Il ne manque plus qu’une réaction des autorités israéliennes. Le rôle de l’État hébreu dans l’exportation de Pegasus et ses éventuels liens avec NSO fait, en effet, l’objet d’une attention médiatique grandissante alors que les rebondissements dans ce scandale se multiplient.
Rabat a ainsi commencé à utiliser cet outil de surveillance en 2019, peu après que le Maroc et Israël ont renoué des relations commerciales qui ont débouché sur une normalisation des relations diplomatiques en décembre 2020, souligne l’enquête de Forbidden Stories.
Même coïncidence avec la Hongrie et l’Inde.

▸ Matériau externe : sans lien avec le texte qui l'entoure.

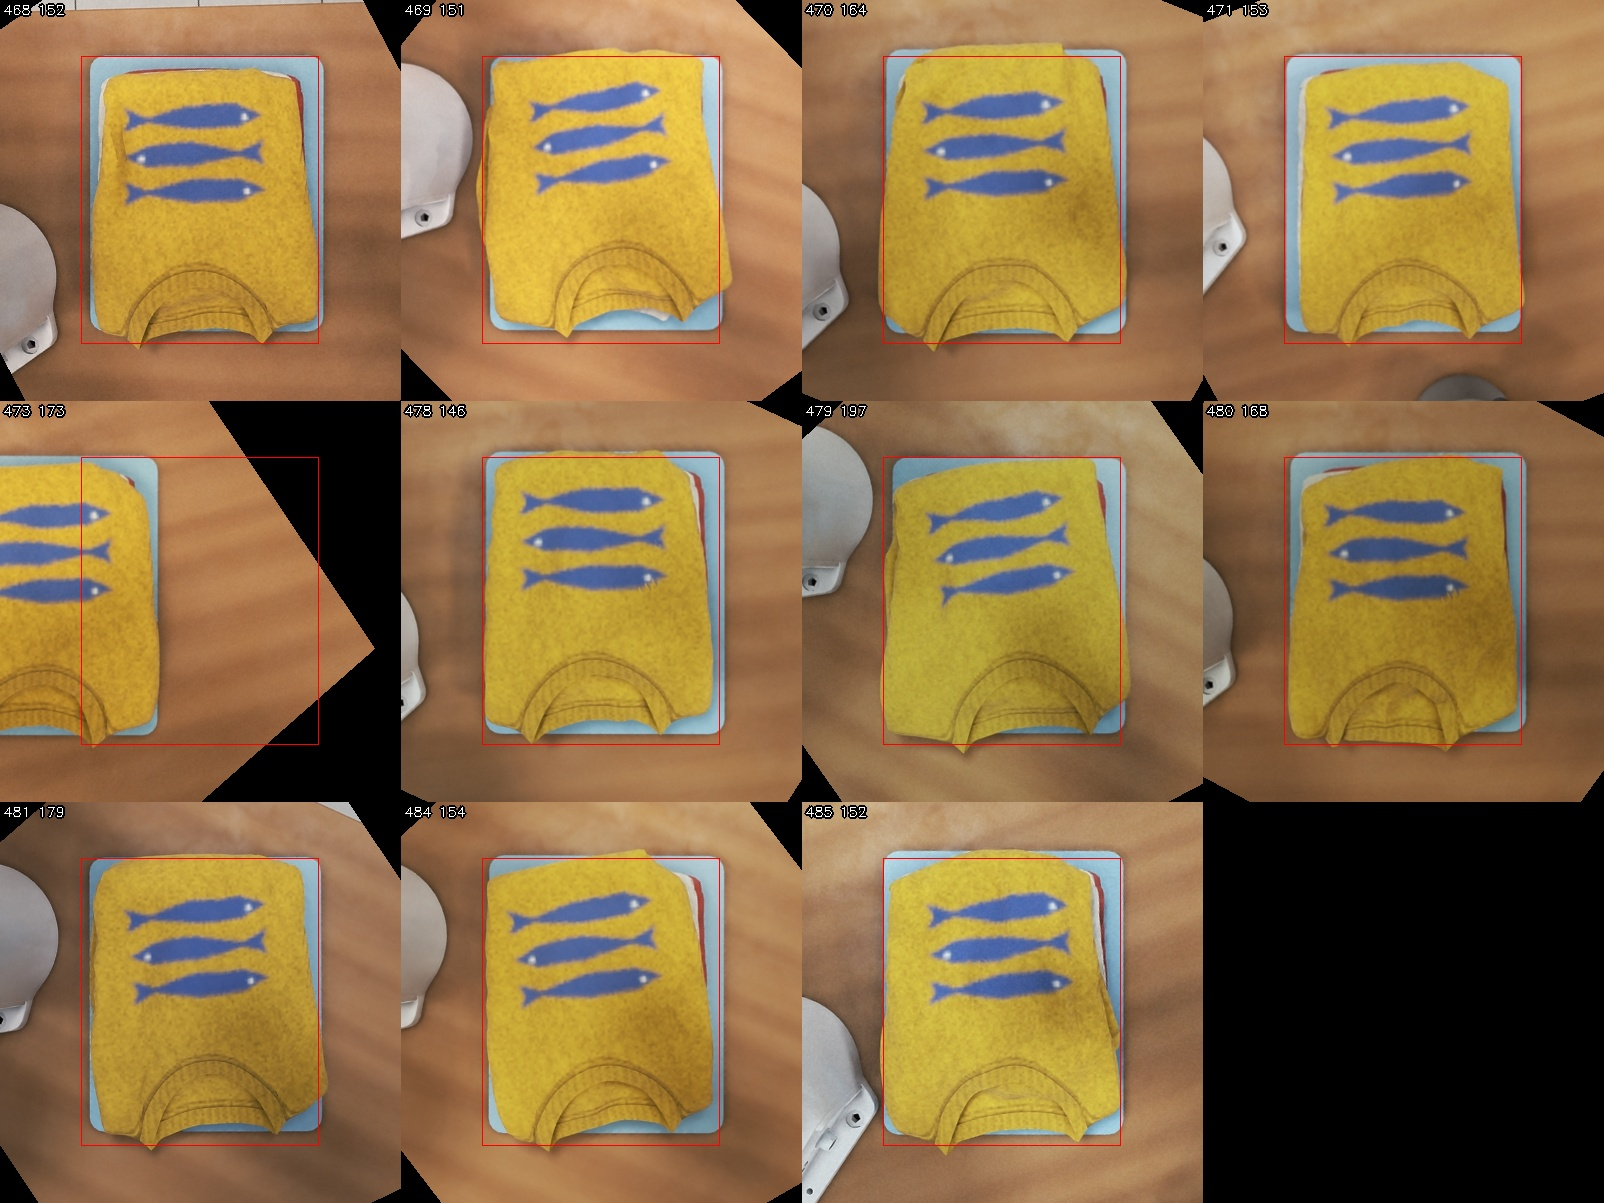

Ces deux États sont soupçonnés d’avoir mis en branle la machine à espionner Pegasus en 2019 dans le sillage de visites officielles du Premier ministre israélien Benjamin Netanyahu dans les deux pays.
« Là où Netanyahou se rend, NSO le suit », affirme le journal israélien de centre-gauche Haaretz, qui rappelle que l’Arabie saoudite a signé un accord avec le fabricant de Pegasus pendant les négociations au sujet de l’accord de normalisation des relations avec Israël.
En clair, l’État hébreu est soupçonné d’utiliser NSO comme « un outil de négociation » pour atteindre ses objectifs diplomatiques, quitte à mettre une « arme de surveillance massive » entre les mains de gouvernements aux penchants autoritaires connus, résume le Financial Times.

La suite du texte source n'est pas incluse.